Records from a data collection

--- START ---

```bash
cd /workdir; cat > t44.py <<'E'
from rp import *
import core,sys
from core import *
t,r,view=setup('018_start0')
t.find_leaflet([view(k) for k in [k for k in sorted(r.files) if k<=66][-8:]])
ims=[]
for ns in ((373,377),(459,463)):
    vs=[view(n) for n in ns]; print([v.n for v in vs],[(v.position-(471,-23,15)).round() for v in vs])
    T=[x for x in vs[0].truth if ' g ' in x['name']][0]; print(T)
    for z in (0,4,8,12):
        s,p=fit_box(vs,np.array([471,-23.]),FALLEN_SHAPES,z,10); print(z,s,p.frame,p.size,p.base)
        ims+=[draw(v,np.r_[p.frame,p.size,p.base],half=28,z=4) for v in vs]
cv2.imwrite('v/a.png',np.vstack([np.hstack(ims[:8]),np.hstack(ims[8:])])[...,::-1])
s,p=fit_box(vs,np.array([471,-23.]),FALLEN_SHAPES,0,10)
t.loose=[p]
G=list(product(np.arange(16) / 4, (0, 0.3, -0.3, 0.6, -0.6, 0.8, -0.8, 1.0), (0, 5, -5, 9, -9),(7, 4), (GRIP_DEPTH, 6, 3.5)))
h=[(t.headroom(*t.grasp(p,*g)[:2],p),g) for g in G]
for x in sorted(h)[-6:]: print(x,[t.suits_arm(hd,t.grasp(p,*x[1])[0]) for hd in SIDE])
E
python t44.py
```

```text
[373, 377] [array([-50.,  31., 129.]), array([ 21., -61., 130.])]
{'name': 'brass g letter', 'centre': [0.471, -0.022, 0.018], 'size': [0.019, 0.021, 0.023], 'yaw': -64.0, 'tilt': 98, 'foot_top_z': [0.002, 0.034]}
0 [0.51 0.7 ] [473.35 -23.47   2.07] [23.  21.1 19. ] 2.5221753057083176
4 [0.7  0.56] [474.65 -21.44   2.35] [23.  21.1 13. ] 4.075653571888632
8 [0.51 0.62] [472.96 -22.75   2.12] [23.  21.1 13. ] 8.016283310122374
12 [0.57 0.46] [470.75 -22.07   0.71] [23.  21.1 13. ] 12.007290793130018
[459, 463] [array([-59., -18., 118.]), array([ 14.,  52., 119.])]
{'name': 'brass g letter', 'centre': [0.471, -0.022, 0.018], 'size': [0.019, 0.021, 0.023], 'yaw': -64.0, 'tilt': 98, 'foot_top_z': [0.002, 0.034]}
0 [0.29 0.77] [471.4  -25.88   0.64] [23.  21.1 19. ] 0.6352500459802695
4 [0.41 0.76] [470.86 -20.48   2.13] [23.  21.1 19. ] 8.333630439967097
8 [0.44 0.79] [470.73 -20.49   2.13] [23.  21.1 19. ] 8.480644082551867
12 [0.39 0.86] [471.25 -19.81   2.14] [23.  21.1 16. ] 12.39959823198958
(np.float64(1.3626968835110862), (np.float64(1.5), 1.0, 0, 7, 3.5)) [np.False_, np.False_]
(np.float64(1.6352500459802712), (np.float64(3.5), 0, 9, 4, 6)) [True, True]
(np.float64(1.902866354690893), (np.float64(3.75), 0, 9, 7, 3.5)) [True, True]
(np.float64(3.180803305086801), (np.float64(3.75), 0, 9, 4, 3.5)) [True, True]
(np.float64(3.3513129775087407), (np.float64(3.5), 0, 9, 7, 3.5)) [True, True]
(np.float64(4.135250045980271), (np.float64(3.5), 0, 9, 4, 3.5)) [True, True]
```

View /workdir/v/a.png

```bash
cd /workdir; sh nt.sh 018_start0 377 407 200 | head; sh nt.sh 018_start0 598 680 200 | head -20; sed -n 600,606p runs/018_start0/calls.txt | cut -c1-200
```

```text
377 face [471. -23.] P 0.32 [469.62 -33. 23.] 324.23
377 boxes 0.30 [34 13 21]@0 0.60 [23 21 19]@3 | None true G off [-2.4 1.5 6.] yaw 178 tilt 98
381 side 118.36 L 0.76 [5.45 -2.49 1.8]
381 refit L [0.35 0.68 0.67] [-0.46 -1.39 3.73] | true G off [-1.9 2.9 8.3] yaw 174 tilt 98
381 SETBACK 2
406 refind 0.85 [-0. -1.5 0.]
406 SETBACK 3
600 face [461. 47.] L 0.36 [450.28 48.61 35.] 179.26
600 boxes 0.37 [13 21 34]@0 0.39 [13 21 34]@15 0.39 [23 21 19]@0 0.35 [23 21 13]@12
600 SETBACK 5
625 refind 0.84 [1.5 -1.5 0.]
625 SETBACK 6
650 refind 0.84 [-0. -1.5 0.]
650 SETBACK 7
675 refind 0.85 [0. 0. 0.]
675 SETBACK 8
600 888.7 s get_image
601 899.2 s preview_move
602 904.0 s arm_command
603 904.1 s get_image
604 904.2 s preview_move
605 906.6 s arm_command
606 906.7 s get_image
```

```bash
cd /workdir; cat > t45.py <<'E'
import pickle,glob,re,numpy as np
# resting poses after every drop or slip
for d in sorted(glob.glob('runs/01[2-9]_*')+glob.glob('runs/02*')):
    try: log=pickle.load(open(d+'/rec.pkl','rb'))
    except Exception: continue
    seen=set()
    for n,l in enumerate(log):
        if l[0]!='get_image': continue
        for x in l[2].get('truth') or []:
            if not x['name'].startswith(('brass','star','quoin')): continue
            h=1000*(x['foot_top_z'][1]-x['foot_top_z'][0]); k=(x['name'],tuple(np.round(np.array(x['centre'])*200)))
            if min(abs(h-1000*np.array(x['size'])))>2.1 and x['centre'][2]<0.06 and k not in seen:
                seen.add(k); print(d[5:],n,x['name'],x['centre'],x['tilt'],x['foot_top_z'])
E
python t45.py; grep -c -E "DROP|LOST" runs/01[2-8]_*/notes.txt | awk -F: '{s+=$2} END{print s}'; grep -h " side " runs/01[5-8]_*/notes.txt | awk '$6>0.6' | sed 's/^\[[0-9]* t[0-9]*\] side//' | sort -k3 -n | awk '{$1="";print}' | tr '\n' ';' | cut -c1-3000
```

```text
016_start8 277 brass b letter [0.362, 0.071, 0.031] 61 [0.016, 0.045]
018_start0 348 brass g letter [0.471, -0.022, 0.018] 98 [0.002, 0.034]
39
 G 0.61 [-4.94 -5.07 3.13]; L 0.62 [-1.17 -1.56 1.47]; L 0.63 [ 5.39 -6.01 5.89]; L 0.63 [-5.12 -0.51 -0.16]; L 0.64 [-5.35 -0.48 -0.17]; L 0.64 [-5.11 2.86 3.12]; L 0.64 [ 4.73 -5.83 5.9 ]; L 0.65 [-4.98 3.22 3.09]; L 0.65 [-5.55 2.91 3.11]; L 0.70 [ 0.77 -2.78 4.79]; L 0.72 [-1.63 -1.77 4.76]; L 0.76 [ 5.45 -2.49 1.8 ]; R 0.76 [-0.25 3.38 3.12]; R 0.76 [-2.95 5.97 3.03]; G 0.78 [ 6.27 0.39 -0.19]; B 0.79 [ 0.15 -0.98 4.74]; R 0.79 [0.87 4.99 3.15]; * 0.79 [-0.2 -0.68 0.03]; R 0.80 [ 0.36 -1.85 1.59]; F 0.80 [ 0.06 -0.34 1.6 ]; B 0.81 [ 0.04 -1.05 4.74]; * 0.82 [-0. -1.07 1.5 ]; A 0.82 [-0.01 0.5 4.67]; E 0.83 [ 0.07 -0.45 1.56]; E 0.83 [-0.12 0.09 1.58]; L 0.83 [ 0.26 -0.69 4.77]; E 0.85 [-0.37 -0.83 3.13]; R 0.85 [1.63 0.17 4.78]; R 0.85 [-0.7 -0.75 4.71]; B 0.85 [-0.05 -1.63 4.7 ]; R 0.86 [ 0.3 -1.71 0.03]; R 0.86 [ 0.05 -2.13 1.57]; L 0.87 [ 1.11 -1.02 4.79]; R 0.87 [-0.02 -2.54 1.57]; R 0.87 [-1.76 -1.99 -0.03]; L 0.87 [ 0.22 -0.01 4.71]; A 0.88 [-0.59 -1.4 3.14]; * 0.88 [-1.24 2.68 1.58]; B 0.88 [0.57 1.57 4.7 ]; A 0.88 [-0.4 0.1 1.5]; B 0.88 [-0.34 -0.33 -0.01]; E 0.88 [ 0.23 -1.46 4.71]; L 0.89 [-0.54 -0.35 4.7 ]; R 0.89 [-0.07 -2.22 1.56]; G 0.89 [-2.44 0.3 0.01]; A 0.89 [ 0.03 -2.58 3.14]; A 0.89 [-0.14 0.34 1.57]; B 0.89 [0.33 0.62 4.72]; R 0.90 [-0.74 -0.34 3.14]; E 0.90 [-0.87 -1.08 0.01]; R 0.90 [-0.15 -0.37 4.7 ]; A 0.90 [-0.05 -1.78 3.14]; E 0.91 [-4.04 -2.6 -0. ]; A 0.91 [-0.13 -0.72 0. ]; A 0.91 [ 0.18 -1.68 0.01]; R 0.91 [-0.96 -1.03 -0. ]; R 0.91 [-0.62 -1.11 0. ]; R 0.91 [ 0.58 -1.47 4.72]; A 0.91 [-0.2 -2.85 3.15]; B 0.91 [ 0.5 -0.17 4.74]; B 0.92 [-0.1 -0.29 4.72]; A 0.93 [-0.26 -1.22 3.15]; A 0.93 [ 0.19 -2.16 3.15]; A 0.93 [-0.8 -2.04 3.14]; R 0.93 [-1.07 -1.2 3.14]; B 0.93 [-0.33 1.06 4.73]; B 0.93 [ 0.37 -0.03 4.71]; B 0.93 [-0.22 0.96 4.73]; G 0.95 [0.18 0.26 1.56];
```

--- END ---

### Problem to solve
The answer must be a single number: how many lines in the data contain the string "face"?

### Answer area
2